Russia’s space programme has had a bad recent run, with an unmanned International Space Station (ISS) resupply ship left spinning out of control, the failure of an experimental military launcher and the apparent cancellation of a super-heavy-lift rocket programme owing to swingeing budget cuts.

Federal space agency Roscosmos looks set to lose 35% of its budget over the next 10 years, with spending cut over the decade to about Rb2 trillion ($37.7 billion), according to a Reuters report carried by The Moscow Times. Lost in those cuts will be a super-heavy-lift rocket programme – and Russian plans to orbit its own space station from 2023 may also be in doubt.

Russia’s government is facing a financial squeeze and looming recession, with low crude prices hitting oil revenues and Western sanctions laid down over the crisis in Ukraine starting to bite.

A Progress mission to resupply the ISS went irretrievably wrong soon after launch on 28 April, when navigational antenna failed to deploy – leaving Russian ground controllers unable to command the ship. Meanwhile, the US Air Force Joint Space Operations Center at Vandenberg AFB reported that its radar had “observed 44 pieces of debris in the vicinity of the resupply vehicle and its upper stage rocket body”.

A launch failure on 22 April saw a 9.6t “experimental solid-fuel rocket carrying metrical equipment” clear the pad at Plesetsk spaceport, inside the Arctic Circle. It then “strayed off trajectory” and crashed to the ground with no injuries, according to state news agency Tass.

Progress approaching ISS c NASA

A successful Progress approach to ISS

NASA

But while occasional failures are to be expected, the budget cuts pose a real crisis for Russia’s space programme. Roscosmos could not be reached to elaborate, but the launcher in question would appear to be the heaviest version of a modular system called Angara, which is intended to replace the failure-prone Proton. In December 2014, the Angara A5 – capable of lifting 25t to low-Earth orbit – made a successful maiden flight from Plesetsk. The smallest variant in the family, Angara 1.2PP, flew five months earlier. A 35t variant was also planned.

AMBITIONS

Very heavy launch capability has become a key element in Russia’s space policy. The nation has been building a new launch complex in the east of the country, at Vostochny, with the intention of hosting operations that currently fly from Baikonur in Kazakhstan – the launch site for Sputnik, Yuri Gagarin and, currently, all astronauts travelling to the ISS. As the most southerly site in the old USSR and surrounded by sparsely-inhabited terrain, Baikonur was an obvious choice for rocket launches, which are ideally carried out as near as possible to the equator to gain energy from the Earth’s rotation.

Vostochny is not so well situated, but offers the security advantages of being inside Russia.

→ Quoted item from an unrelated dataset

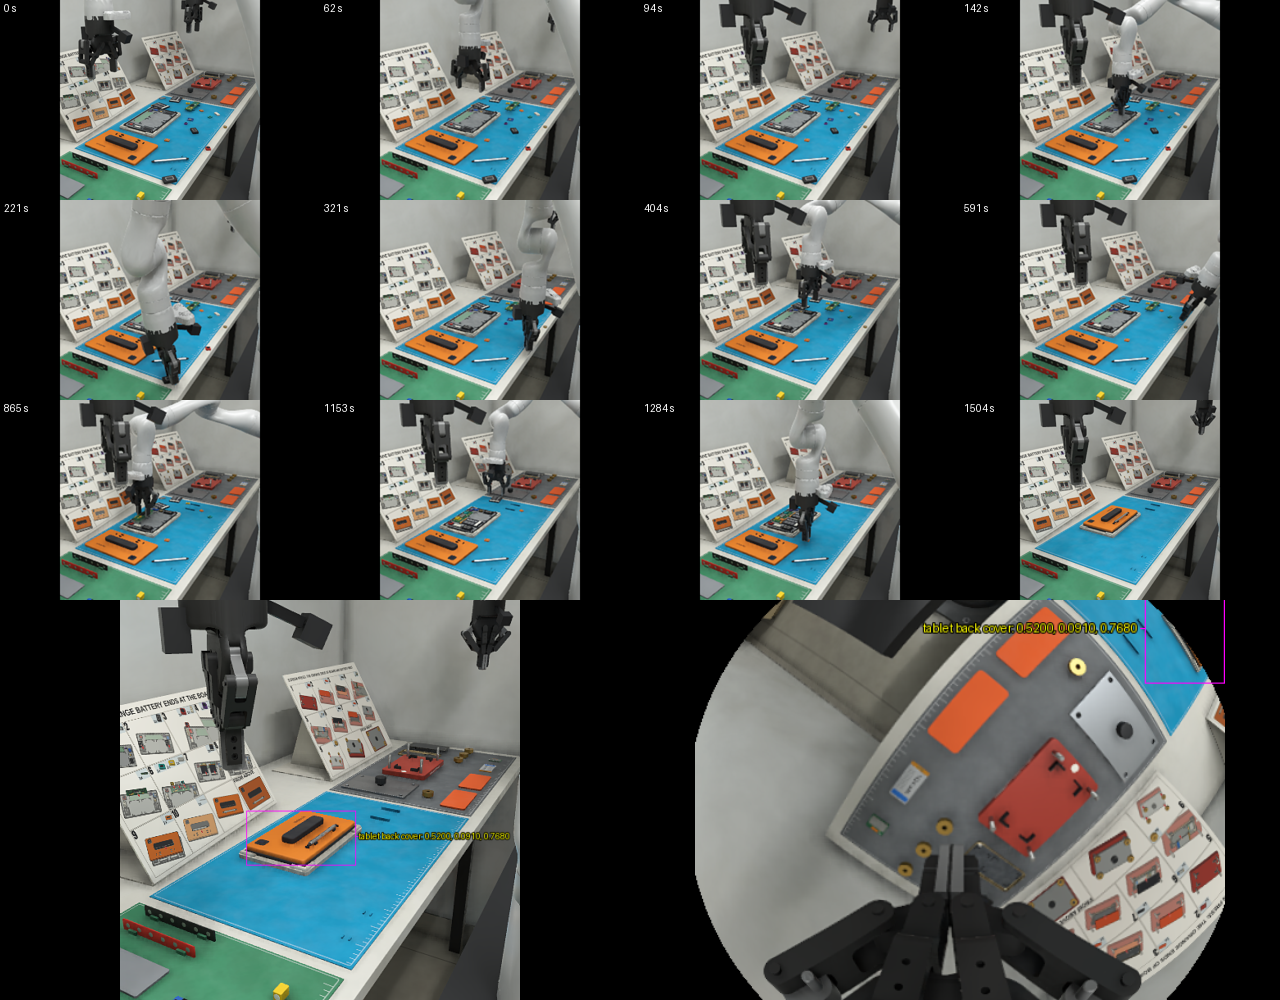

The 25t Angara 5 may be sufficient to push satellites to the highest geostationary orbits. However, plans to fly Angara from Vostochny later this year – with manned Soyuz flights expected from 2018 – look to be in doubt. Construction has been dogged by stoppages, with some workers reportedly on hunger strike, unpaid for months by a contractor in financial difficulty. Tass also cites reports that claim Rb50 million has been embezzled from the project.

The budget situation also casts uncertainty over Russia’s long-term participation in the ISS. The USA has declared its intention to extend its financial support for the station to 2024, and partners Europe, Russia, Canada and Japan are considering following suit; the current agreement runs out in 2020.

But NASA is understood to be making contingency plans for Russia’s outright withdrawal from the ISS – which at an extreme could mean that it detaches its modules and uses them to start its own station. It has talked of launching new modules later this decade, and possibly holding them in orbit as building blocks for a Russian station of the 2020s, rather than attaching them to the ISS.

Confusing the issue, Russia announced in March that it has agreed to work with the USA on a new station after the current one reaches the end of its life – as far off as 2028, from a pure engineering perspective – but the USA made no corresponding declaration.

MARS

In any case, US interest in a space station beyond 2024 must be called into doubt. NASA is basing its budget planning for a mid-2030s manned mission to Mars on the assumption that money freed by a winding-down of the ISS in the early to mid-2020s would assist preparatory work.

NASA is relentlessly publicising its development of a deep-space-capable manned launch system, as well as an asteroid capture mission planned for the 2020s and research into space medicine and astronaut physiology, as steps on a “journey to Mars”. But quite apart from the daunting technological challenges of keeping a crew alive and supplied on a minimum 18-month round trip, money is a major obstacle. The agency is less publicly insisting that any Mars mission depends on the participation of many international partners, a challenge underscored by the difficulties of reaching agreement even to fund the ISS through 2024. Russian space austerity would only exacerbate that challenge.

NASA’s annual budget has stood at a little more than $17 billion for years now, from which it funds a wide range of space missions as well as aeronautics research. The agency is making no estimates of the cost of a Mars programme, assumed to launch in 2035, but for comparison the ISS is estimated to have consumed some $150 billion from all partners in the 30 years since conceptual work began.